As architect Stephen Kanner points out, affordable housing is often built to a punishingly low budget, with designers forced to use the cheapest possible materials. That means certain recycled products are simply not a possibility, since their initial cost is often higher than more traditionally sourced building materials. But even stucco and cement can be sustainable, if they are designed to last. The most important criterion for greenness, after all, is how long a building stays with us. If we put it up fancy sustainable houses and apartments that are knocked down in a decade or two to make way for something even fancier, it will be tough to argue that they were ever green to begin with.
Increasingly, architects and planners are realizing that the ethic of reuse should be broadened to include not just the specific materials that make up a building but also an urban scale. Saving older buildings from the wrecking ball, and thinking about how those buildings connect to one another, are among the greenest steps a community can take.

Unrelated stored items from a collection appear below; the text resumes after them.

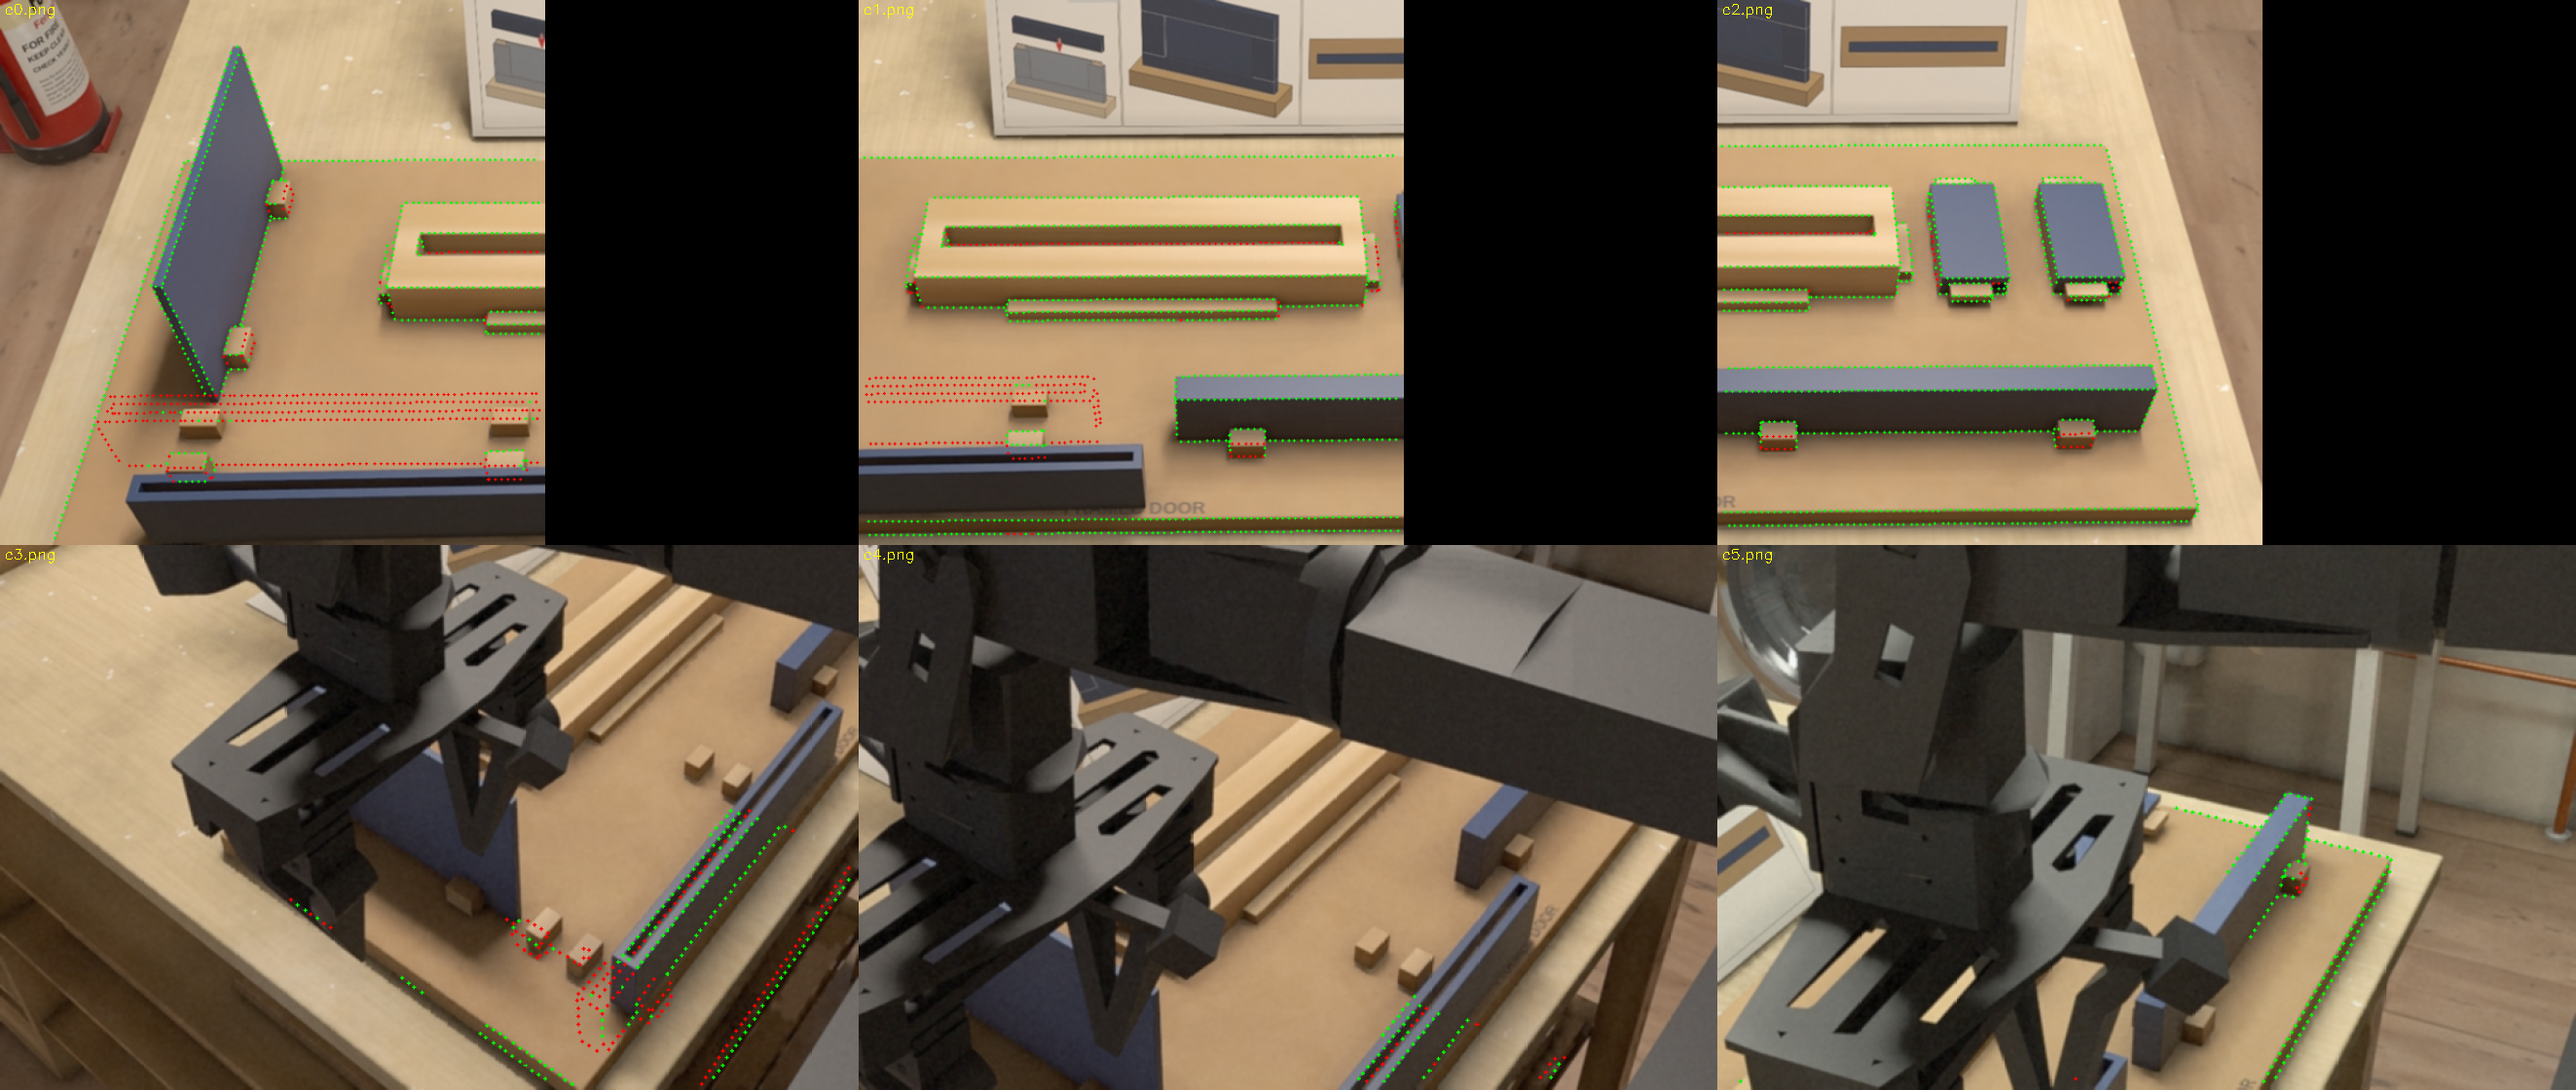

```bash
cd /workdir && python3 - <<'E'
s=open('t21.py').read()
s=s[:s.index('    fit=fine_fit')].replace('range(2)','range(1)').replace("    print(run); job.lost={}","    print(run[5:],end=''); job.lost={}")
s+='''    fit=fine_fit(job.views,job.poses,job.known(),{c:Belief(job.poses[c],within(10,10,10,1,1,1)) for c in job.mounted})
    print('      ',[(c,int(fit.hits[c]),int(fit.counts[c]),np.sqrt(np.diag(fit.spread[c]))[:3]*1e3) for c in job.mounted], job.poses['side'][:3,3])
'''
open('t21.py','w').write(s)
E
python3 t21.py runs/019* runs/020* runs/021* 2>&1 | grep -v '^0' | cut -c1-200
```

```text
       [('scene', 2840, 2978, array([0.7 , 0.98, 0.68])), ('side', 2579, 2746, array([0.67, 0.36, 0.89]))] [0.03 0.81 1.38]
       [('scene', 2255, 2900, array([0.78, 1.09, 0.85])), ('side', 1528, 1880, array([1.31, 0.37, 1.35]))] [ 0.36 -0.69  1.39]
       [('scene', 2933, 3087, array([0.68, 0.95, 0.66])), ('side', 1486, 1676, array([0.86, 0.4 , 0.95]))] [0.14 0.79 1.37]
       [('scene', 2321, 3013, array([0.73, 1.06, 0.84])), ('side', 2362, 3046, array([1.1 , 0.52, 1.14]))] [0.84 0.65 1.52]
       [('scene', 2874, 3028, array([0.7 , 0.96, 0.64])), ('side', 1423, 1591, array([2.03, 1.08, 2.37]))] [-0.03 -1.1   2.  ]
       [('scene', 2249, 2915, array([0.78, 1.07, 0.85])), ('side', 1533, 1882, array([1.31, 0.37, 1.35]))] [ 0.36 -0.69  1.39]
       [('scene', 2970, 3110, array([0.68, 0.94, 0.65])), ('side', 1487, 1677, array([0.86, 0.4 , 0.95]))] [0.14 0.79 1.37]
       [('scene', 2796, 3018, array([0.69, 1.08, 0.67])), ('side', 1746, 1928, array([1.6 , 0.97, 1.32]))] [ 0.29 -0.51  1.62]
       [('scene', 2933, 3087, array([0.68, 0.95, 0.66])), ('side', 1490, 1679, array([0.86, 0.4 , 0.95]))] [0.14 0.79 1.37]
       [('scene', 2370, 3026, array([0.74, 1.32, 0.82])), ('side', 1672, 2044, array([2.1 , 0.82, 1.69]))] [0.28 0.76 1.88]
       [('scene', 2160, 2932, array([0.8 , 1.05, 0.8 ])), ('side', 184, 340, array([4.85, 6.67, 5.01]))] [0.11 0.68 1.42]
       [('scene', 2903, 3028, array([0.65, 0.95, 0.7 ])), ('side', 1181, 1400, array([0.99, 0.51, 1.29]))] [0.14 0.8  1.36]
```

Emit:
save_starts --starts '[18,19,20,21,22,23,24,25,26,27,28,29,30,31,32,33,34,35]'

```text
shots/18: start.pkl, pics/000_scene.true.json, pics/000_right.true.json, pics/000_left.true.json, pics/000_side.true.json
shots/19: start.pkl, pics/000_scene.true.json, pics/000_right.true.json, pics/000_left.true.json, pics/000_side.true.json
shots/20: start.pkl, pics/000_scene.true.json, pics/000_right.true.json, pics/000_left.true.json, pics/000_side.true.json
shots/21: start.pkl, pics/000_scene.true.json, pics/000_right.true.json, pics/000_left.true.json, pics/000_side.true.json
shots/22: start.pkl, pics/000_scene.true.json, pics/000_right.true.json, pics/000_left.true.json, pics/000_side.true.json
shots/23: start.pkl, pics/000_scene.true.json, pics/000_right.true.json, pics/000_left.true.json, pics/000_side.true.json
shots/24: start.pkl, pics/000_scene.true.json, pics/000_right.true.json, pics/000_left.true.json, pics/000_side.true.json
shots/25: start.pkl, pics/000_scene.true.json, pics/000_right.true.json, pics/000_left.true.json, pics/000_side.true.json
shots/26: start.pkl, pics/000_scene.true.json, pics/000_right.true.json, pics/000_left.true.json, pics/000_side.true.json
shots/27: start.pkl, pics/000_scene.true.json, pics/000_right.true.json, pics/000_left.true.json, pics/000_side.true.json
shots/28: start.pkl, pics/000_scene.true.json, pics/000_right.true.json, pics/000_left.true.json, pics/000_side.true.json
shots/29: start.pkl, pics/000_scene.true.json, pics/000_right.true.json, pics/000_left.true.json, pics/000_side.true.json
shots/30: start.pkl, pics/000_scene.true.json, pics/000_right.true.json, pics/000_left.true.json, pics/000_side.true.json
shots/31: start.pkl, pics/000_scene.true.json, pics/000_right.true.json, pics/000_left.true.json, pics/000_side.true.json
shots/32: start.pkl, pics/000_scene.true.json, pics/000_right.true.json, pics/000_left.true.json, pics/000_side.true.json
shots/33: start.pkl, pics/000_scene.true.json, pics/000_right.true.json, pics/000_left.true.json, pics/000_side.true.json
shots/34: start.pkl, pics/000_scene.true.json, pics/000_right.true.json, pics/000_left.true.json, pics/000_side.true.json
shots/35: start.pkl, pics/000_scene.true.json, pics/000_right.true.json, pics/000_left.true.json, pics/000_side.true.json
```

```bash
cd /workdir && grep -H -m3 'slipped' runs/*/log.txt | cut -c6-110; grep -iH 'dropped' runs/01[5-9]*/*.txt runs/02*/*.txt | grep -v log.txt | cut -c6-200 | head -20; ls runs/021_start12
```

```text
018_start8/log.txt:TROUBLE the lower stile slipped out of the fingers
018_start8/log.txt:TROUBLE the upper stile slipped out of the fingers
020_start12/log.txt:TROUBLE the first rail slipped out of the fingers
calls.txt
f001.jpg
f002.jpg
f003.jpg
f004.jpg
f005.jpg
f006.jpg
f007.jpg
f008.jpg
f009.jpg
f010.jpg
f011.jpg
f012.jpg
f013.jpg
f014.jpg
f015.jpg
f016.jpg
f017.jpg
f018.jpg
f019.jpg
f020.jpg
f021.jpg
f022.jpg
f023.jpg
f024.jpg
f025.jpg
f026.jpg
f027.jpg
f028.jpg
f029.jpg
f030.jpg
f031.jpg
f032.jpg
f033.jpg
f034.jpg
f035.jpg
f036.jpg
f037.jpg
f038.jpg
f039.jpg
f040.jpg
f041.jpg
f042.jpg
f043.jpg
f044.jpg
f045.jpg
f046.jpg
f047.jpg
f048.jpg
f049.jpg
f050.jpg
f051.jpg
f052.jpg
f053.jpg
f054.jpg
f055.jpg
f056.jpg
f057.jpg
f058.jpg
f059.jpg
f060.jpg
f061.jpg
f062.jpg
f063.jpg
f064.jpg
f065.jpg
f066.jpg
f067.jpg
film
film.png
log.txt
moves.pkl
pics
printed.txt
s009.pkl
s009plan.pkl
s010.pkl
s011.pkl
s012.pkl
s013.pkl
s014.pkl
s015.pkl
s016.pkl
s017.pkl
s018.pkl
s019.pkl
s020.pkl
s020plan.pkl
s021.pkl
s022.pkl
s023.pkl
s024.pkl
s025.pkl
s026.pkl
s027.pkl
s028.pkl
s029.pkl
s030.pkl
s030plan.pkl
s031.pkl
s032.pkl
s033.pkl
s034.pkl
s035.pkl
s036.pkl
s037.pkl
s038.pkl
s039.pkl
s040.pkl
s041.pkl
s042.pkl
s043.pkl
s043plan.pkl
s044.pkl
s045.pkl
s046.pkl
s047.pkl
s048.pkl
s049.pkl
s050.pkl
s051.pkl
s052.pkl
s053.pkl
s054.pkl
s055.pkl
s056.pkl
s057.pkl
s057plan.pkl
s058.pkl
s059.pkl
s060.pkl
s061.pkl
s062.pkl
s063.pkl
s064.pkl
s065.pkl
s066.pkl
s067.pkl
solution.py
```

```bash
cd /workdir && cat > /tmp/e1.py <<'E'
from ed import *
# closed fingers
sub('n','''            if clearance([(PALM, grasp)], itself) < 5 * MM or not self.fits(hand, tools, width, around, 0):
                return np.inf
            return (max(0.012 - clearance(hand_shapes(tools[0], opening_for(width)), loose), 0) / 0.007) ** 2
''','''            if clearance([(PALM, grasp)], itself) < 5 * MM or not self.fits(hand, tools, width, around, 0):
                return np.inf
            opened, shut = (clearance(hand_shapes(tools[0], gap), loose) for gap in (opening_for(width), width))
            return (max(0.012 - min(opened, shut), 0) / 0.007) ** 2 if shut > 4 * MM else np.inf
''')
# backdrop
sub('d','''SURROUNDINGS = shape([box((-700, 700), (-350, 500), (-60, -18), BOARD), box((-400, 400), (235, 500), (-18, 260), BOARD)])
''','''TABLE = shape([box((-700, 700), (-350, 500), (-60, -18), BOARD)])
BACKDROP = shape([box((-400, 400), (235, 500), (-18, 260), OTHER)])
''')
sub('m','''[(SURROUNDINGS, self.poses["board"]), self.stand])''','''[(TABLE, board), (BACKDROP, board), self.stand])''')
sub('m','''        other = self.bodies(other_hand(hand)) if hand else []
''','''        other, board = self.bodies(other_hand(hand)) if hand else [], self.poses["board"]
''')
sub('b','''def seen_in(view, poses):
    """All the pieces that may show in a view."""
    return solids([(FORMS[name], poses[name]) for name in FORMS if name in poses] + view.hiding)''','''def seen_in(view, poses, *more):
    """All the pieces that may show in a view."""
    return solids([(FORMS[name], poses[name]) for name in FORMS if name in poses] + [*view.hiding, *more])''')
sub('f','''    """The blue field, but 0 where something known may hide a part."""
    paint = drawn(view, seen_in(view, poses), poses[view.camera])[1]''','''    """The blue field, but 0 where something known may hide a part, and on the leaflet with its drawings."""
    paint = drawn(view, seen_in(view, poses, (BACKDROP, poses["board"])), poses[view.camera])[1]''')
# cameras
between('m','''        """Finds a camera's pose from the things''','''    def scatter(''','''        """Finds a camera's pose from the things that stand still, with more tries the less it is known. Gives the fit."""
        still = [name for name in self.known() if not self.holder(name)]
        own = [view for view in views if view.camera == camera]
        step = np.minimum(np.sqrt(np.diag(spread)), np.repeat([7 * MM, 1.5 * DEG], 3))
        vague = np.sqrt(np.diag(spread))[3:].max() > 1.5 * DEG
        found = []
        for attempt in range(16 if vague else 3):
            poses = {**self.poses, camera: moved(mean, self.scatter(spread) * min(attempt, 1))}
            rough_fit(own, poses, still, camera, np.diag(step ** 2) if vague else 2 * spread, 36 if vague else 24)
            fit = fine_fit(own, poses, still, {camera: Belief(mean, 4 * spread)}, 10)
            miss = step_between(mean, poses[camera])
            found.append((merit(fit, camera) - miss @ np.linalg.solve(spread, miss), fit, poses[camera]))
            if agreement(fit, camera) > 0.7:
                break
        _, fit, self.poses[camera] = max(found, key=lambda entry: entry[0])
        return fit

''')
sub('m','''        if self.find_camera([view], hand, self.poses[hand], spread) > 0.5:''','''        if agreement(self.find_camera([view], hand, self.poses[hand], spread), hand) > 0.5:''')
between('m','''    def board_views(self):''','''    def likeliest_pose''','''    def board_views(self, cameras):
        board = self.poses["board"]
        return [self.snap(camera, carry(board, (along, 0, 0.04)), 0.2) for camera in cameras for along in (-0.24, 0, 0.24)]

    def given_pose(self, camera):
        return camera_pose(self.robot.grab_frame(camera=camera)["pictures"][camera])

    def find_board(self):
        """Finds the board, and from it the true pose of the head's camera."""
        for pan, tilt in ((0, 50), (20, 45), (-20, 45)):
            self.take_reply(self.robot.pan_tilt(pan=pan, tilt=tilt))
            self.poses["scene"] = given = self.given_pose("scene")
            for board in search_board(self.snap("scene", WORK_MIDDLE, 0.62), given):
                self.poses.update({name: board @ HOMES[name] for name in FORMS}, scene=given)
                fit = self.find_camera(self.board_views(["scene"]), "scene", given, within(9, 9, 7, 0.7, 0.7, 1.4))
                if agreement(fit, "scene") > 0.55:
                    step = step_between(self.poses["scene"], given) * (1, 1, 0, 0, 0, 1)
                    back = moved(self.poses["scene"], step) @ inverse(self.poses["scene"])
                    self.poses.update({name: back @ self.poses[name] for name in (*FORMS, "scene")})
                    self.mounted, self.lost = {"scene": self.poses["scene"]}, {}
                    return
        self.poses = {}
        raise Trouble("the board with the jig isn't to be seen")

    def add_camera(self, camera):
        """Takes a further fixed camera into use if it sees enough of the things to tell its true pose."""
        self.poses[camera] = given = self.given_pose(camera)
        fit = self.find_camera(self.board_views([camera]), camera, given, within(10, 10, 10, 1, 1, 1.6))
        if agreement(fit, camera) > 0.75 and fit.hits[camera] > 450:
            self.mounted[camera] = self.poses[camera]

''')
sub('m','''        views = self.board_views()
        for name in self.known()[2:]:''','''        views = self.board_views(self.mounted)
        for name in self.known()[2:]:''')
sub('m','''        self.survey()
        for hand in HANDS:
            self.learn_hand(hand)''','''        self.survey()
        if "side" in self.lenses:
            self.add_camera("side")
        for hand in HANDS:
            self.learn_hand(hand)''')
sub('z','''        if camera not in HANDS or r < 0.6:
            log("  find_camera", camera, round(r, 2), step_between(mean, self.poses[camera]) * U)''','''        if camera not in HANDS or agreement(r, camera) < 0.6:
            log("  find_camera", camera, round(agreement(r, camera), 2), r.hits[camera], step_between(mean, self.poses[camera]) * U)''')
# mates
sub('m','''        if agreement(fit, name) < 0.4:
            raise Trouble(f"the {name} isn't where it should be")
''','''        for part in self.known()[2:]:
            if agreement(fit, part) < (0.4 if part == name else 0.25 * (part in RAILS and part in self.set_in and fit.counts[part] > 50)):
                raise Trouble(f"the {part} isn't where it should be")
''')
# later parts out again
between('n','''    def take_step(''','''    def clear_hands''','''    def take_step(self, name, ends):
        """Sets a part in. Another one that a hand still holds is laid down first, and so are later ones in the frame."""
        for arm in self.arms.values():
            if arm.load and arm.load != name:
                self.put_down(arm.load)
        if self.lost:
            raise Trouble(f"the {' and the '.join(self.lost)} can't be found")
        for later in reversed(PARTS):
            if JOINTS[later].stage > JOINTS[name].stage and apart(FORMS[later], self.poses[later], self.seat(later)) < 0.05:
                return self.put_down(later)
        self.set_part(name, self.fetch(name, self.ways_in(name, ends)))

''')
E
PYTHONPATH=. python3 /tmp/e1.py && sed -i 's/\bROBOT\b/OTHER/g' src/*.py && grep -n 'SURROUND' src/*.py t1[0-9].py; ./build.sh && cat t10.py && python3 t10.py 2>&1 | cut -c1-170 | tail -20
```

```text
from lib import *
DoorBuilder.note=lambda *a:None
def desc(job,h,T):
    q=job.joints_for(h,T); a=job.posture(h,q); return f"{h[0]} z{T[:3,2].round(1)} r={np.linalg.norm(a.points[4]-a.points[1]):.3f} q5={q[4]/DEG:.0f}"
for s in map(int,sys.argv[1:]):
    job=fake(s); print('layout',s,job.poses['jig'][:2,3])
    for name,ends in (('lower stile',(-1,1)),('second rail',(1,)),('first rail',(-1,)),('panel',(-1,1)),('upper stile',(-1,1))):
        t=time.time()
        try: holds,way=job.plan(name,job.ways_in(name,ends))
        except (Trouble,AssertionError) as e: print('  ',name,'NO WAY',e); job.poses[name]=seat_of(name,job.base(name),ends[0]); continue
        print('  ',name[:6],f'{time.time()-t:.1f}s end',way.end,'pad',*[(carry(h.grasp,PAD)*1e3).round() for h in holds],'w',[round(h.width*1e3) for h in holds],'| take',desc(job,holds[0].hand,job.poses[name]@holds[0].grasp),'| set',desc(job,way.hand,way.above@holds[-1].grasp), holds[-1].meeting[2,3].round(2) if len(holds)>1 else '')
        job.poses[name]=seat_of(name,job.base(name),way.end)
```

As Richard Moe, the president of the National Trust for Historic Preservation, points out, "It takes approximately 65 years for a green, energy-efficient new office building to recover the energy lost in demolishing an existing building. And let’s face it: Most new buildings aren’t designed to last anywhere near 65 years. ... It all comes down to this simple fact: We can’t build our way out of the global warming crisis. We have to conserve our way out. That means we have to make better, wiser use of what we’ve already built. ... The bottom line is that the greenest building is one that already exists."